Desvié el rostro del cadáver y continué mi camino hacia adelante.

No importa. No era la primera vez que veía a alguien morir y tampoco sería la última.

A mi alrededor, el fuego implacable continuaba arrasando sin piedad todo a su paso: ardiendo, desbastando y acabando con aquello que se le interpusiera en su camino. A todos menos a mí.

Conforme transcurría los minutos, los llantos y gritos fueron cesando hasta que solo permanecieron unos pocos, aunque eran tan débiles y sutiles que apenas y podías contarlos. Alcé la vista al frente y observé con desgano el paisaje que me rodeaba: un cascarón vacío de lo que antes fue un pueblo.

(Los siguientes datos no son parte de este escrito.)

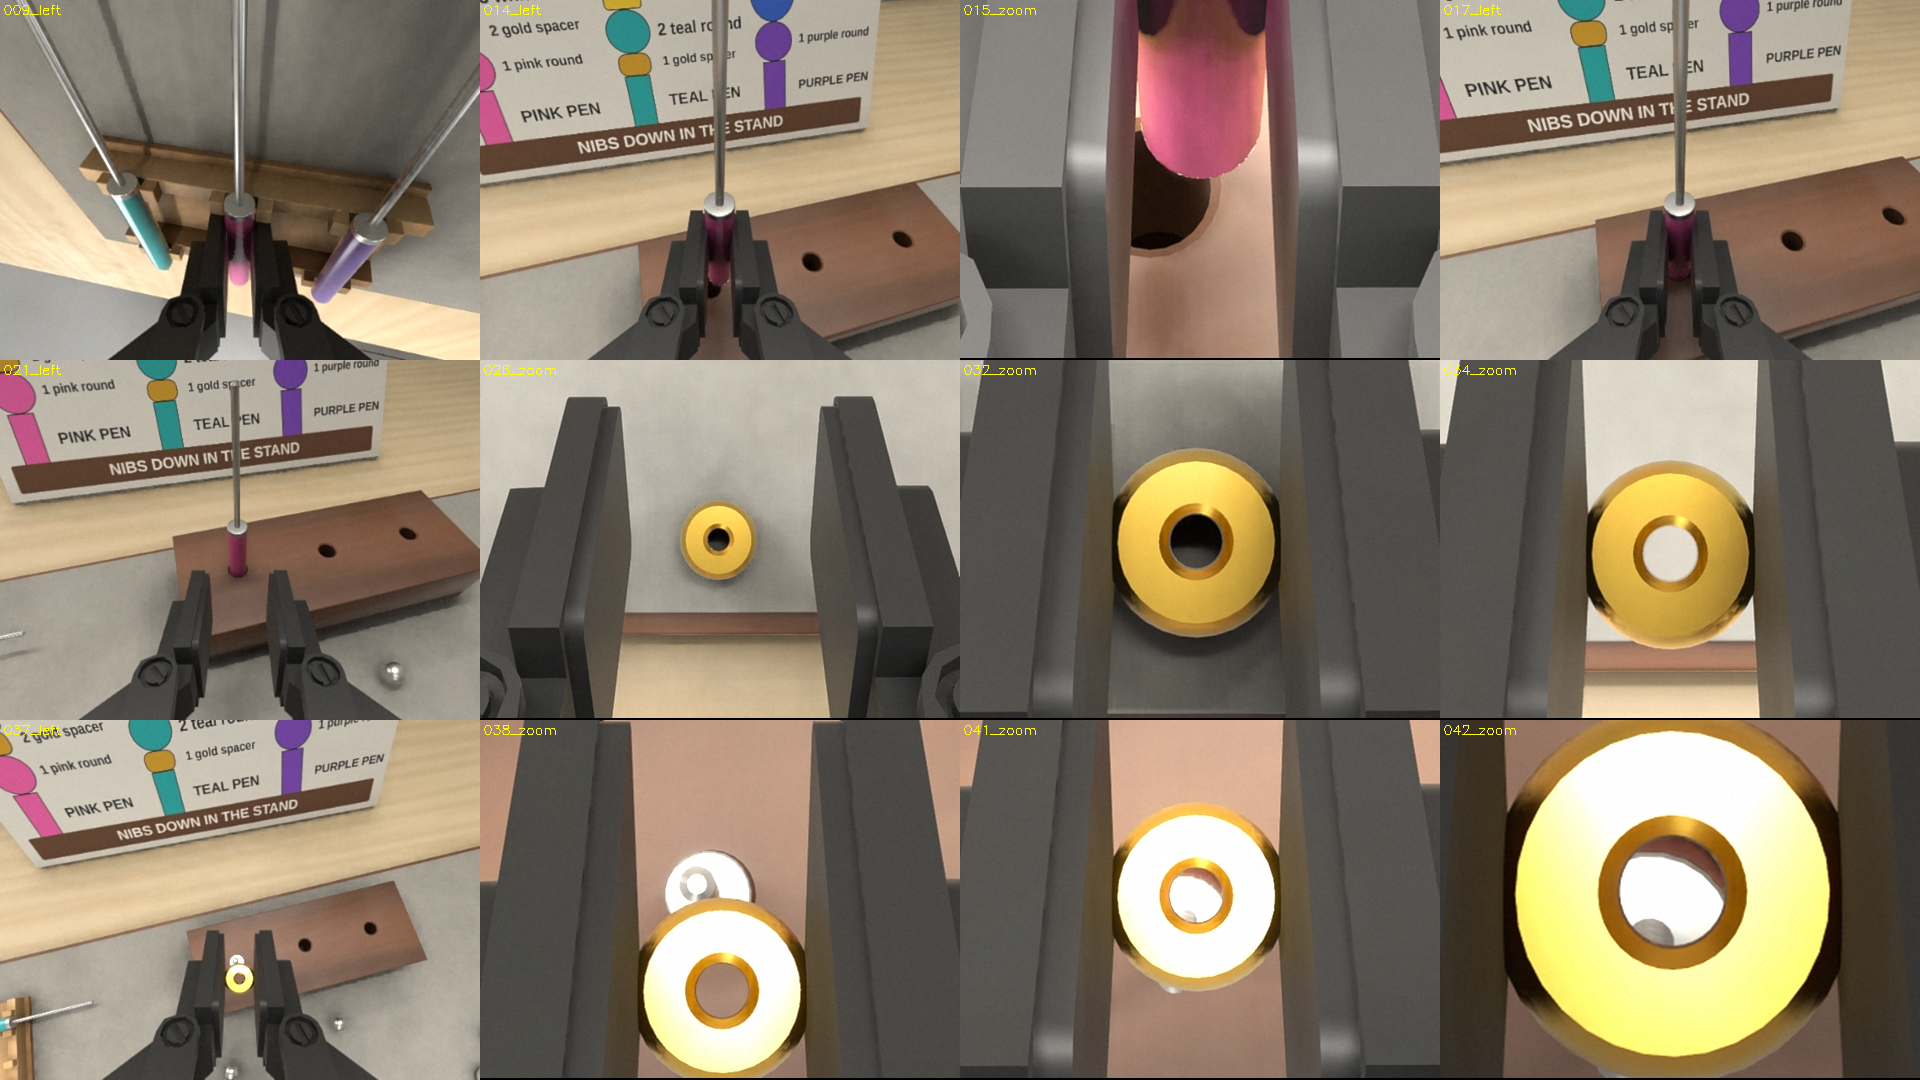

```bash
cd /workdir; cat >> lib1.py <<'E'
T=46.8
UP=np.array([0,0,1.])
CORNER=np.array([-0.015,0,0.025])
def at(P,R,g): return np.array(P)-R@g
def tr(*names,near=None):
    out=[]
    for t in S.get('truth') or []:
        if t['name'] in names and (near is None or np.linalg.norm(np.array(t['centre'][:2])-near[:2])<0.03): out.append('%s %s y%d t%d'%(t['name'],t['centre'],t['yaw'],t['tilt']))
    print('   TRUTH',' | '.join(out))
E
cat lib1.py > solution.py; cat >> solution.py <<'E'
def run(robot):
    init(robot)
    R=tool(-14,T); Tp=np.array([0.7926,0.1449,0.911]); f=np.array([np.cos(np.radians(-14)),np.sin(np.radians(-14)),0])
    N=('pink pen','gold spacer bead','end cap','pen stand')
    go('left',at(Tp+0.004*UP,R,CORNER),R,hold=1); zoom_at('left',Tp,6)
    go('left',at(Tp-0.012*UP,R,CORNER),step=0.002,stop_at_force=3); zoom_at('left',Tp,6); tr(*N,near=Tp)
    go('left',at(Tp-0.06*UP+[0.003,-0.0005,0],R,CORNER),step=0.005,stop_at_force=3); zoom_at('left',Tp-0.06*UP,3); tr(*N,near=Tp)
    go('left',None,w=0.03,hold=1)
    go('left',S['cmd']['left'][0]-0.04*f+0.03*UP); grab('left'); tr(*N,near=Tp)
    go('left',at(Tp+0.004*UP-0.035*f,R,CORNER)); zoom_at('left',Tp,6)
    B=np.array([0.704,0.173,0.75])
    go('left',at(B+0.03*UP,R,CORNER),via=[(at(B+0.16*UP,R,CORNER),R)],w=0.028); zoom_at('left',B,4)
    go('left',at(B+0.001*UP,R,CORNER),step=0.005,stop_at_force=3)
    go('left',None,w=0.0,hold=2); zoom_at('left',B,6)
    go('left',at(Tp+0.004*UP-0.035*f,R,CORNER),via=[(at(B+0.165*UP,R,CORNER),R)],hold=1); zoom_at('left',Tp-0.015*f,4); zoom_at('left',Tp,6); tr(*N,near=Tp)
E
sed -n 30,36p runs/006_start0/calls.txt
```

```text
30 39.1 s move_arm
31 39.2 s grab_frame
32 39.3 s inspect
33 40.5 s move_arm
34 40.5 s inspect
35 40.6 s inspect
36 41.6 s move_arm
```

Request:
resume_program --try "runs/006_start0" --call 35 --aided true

Una vez más lo confirmaba, no había nada que el fuego no destruyera.

Bien... Fue suficiente.

Al escuchar mi orden, las flamas esparcidas que ardían por todo el pueblo se vieron obligadas a acudir a mi silencioso llamado. Caminaron hacia mí y a medida que se acercaban entre ellas, comenzaron a juntarse rodeando mi cuerpo y formando hileras de fuego que se extendían hasta los límites del pueblo. Contemplé las llamas por breves segundos, dejando que estas me transmitieran los últimos momentos de aquellas personas a las que les habían arrebatado sus vidas. Después, exclamando un leve suspiro, las obligué a entrar de regreso al mismo lugar de donde salieron, a mi interior.